Jurors declined to comment after their verdicts were read.

Afterward, an upset Cleven said that Zumberge had previously threatened to kill them and that she took all of the legal steps possible to protect herself and Stevens. She expressed frustration with the legal system and law enforcement.

Stevens died, Cleven said, despite a restraining order she filed against Zumberge in 2013, multiple calls to police and having security cameras installed on Stevens' house in the 2500 block of Knollwood Drive.

"All I can tell you is there's more than Neal Zumberge that I blame for this," she said. "I believe it could have been prevented. … You're not putting up cameras, you're not doing restraining orders, you're not calling the cops over and over for fun.

"Justice was served for Todd today, but we shouldn't be here today."

Cleven urged authorities to take reports of harassment more seriously.

Police officers testified that the strife between the two households sometimes involved incidents authorities believed were unfounded or not prosecutable.

Stevens' cousin, Kim Higgins, said that Zumberge's eldest son was aware of his father's growing anger and that he should have intervened.

"It could have been stopped," Higgins said.

'Coldblooded murder'

In closing arguments, Zumberge's actions were described by the prosecution as "coldblooded murder" worthy of life imprisonment and by the defense as the "mistake" of a protective husband deserving of a full acquittal.

Assistant Ramsey County Attorney Anna Christie urged jurors not to spare Zumberge, whom she said retaliated because he was frustrated with Stevens' habit of feeding deer.

To drive home the callousness of his actions, she repeatedly invoked a phrase Zumberge said to investigators in an interview hours after his arrest: "They should give me a medal for this."

Zumberge reached a breaking point last year, Christie said, when Cleven called police on the Zumberges' younger son, Jacob, who was wanted for prior threats he made toward Stevens and Cleven.

"He saw his opportunity that day," she said. "This is a man who hated his neighbors."

When Cleven returned home, Paula Zumberge went outside to confront her. Neal Zumberge grabbed a loaded semiautomatic shotgun from under the living-room couch, descended the basement stairs and climbed out of an egress window.

Zumberge hid behind the side of his house and peeked around the corner five times before stepping into the open and shooting Stevens and Cleven across the street, spraying them with 32 pellets, eight of them removed from Stevens' body.
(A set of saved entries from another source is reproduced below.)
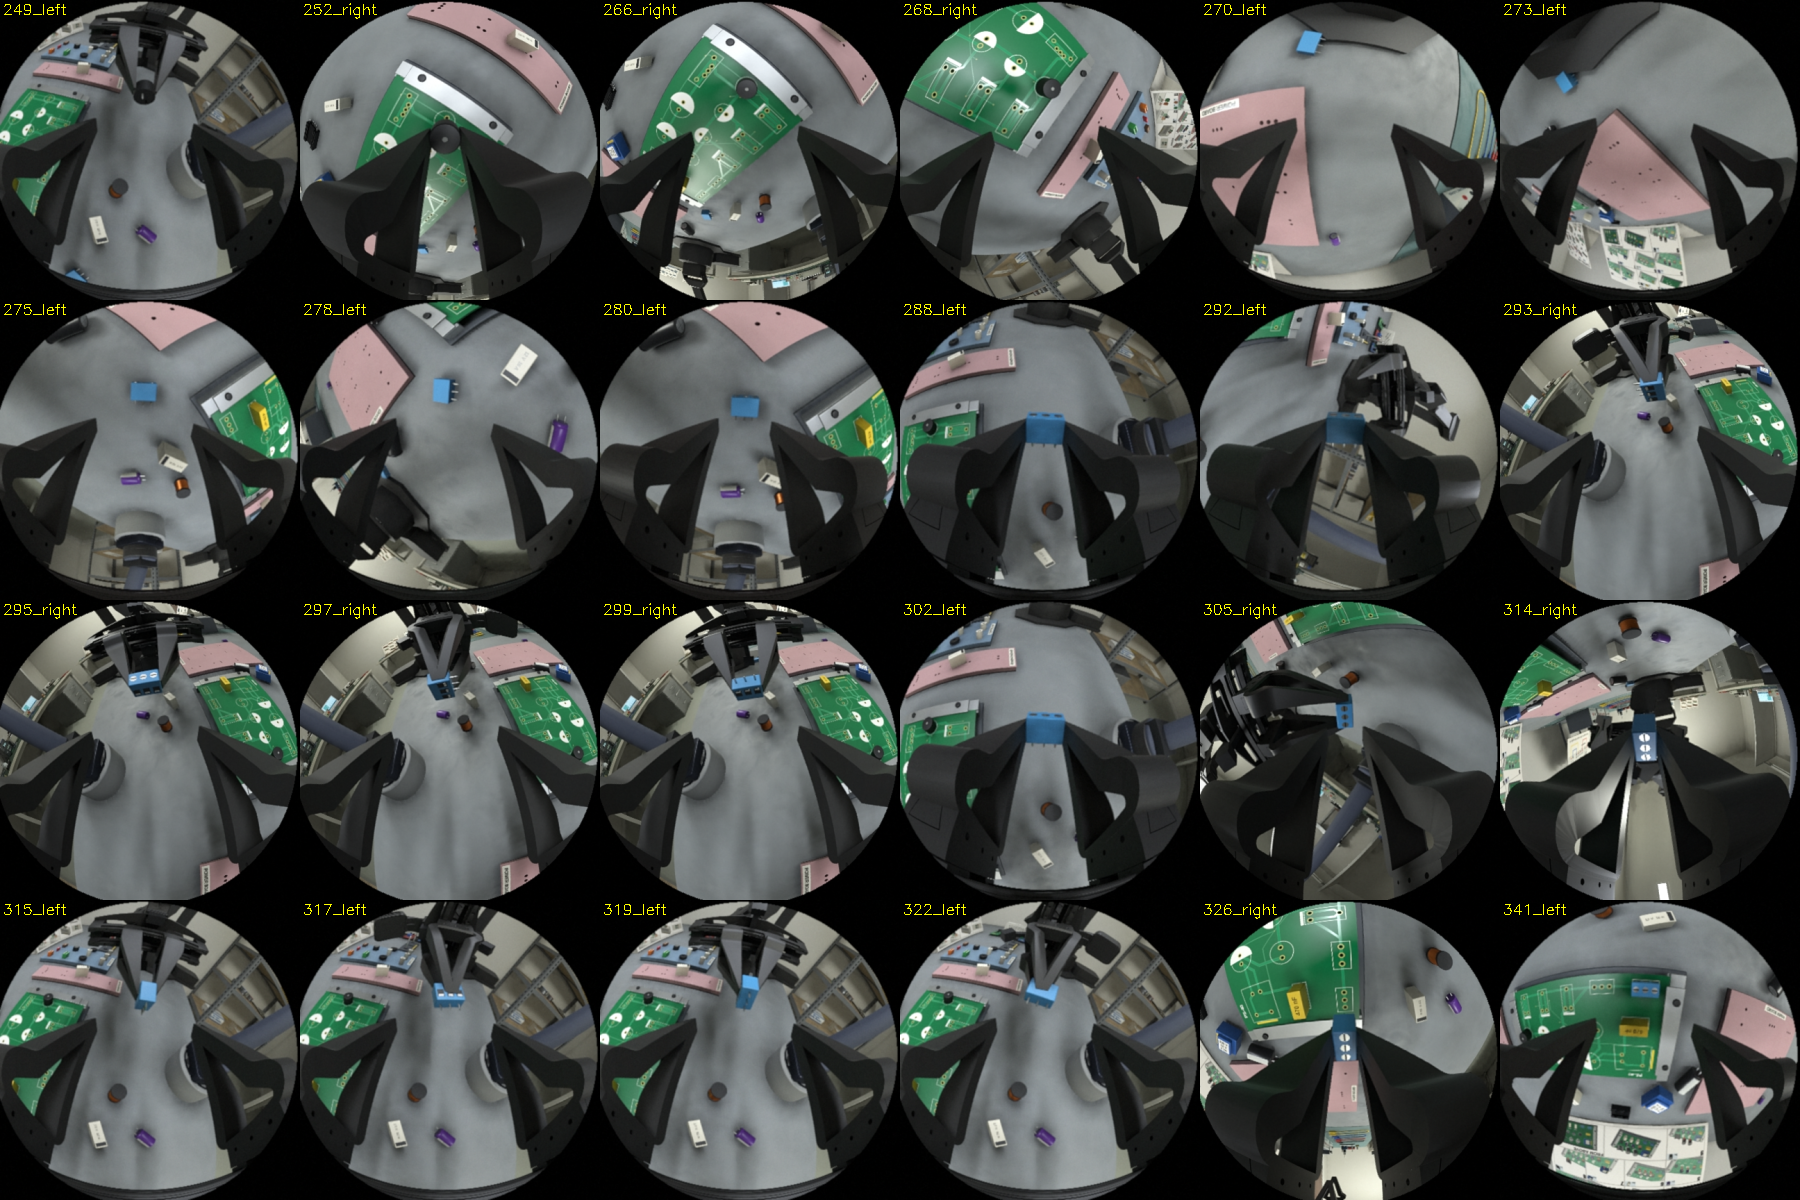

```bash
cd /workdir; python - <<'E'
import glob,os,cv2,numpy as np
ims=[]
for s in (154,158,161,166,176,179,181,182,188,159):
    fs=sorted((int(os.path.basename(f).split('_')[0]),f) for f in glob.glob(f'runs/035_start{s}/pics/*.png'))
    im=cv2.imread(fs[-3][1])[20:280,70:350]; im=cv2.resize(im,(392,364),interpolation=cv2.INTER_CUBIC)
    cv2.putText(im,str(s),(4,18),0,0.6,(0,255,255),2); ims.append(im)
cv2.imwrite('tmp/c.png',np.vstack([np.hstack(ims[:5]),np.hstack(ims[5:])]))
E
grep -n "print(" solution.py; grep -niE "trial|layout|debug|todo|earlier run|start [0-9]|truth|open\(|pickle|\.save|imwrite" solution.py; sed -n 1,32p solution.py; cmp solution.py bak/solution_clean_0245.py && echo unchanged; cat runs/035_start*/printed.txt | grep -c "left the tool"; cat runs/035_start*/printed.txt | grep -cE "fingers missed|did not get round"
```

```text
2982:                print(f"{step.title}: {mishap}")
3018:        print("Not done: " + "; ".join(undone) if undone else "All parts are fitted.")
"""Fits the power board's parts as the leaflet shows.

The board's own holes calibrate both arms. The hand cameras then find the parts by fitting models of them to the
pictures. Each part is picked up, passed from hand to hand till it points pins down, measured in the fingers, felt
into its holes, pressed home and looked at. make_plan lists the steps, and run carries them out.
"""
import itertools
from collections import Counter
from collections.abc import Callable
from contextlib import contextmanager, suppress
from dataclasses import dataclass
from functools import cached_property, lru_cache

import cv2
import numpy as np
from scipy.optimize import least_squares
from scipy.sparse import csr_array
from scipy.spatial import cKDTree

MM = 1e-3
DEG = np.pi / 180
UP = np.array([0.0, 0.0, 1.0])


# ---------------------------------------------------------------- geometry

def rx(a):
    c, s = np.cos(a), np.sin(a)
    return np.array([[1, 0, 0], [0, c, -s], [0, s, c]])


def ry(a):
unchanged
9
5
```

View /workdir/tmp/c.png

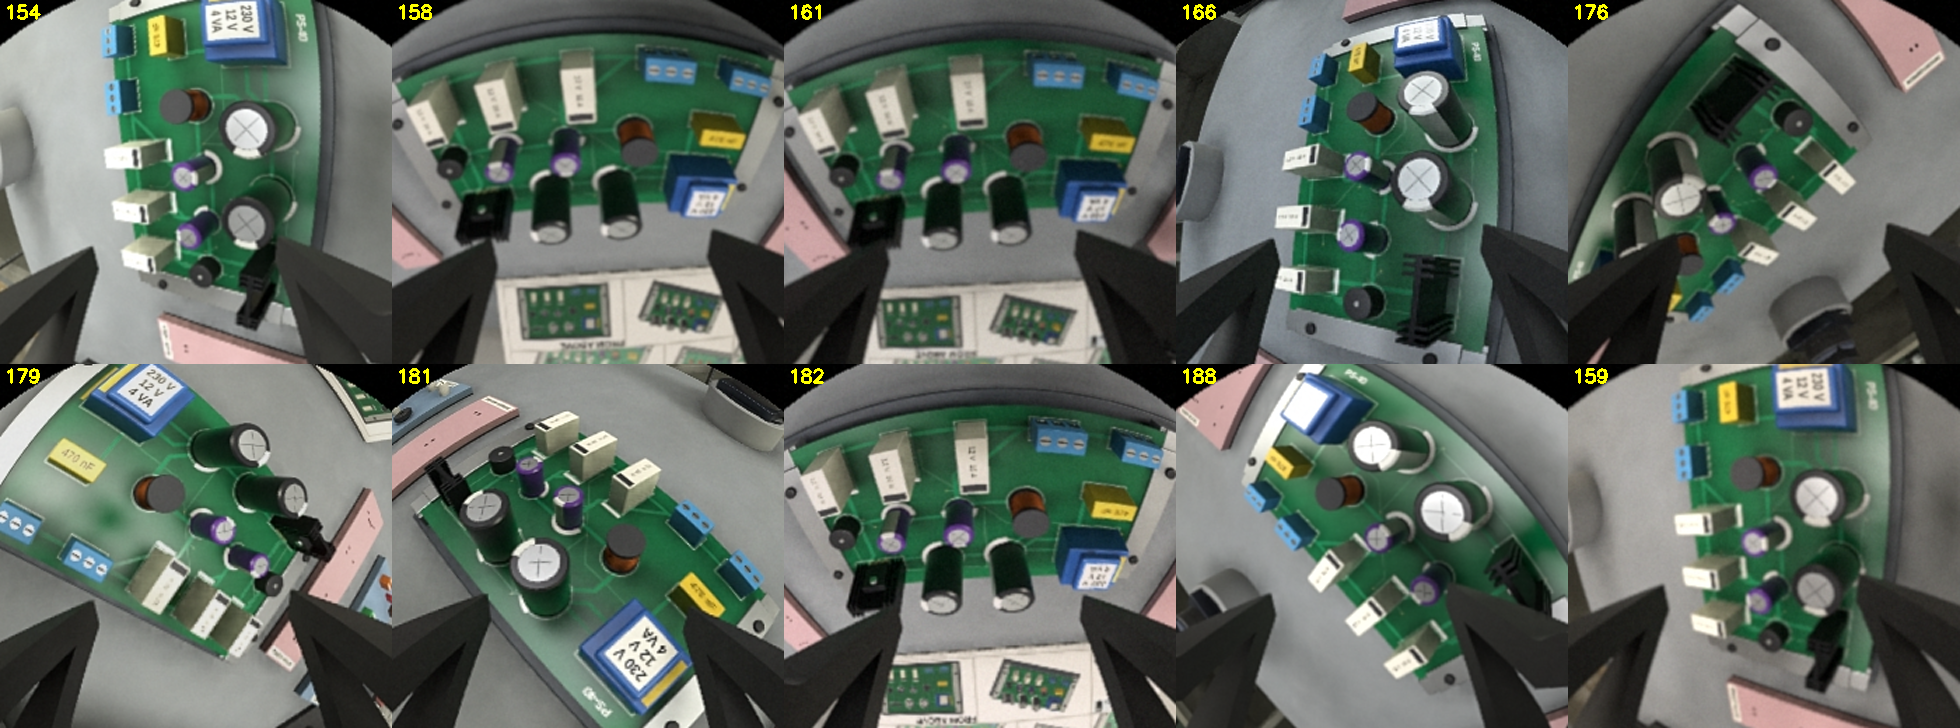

"In his mind, there was only one way this was going to end," Christie said.

Made a mistake

Zumberge's attorney, William Orth, told jurors that his client made a mistake. Zumberge thought Stevens was reaching for a gun to harm Paula Zumberge, so he fired, Orth said.

Evidence at trial showed that Stevens was unarmed that night, that a cellphone was recovered from the scene and that a black cellphone case was clipped to Stevens' waist.

Orth pulled a comb out of his pocket to demonstrate how quickly an object could be drawn from a person's side.

"That black carrying case could handle a weapon," he said. "It could also handle a cellphone."

Orth urged jurors to consider Zumberge's mind-set that night, and how it was affected by years of living across the street from Stevens, whom Orth characterized as a "bully" and a drunk.

Christie told jurors that other neighbors' testimony about Stevens' behavior largely did not corroborate claims made by the Zumberge family.

Zumberge, his wife, one of their sons and their daughter testified that Stevens drank regularly to the point of intoxication and that he harassed the family. Some of them testified that they saw Stevens in his yard with a handgun several times.

Cleven said after the verdicts were read that other neighbors did not have issues with Stevens.

"Not everybody's perfect, but you're allowed to have a beer in your yard," she said.

Zumberge's claim of self-defense was a lie, Cleven added.

Zumberge testified that he fired at Stevens after he read Stevens' lips and body language and that he saw Stevens voice a threat to harm Paula Zumberge.

Christie attacked that in her closing arguments, noting that Zumberge was about 145 feet — nearly half the length of a football field — from Stevens at the time.

"This was not self-defense," she said. "This was coldblooded murder."

Zumberge is scheduled to be sentenced on Oct. 14.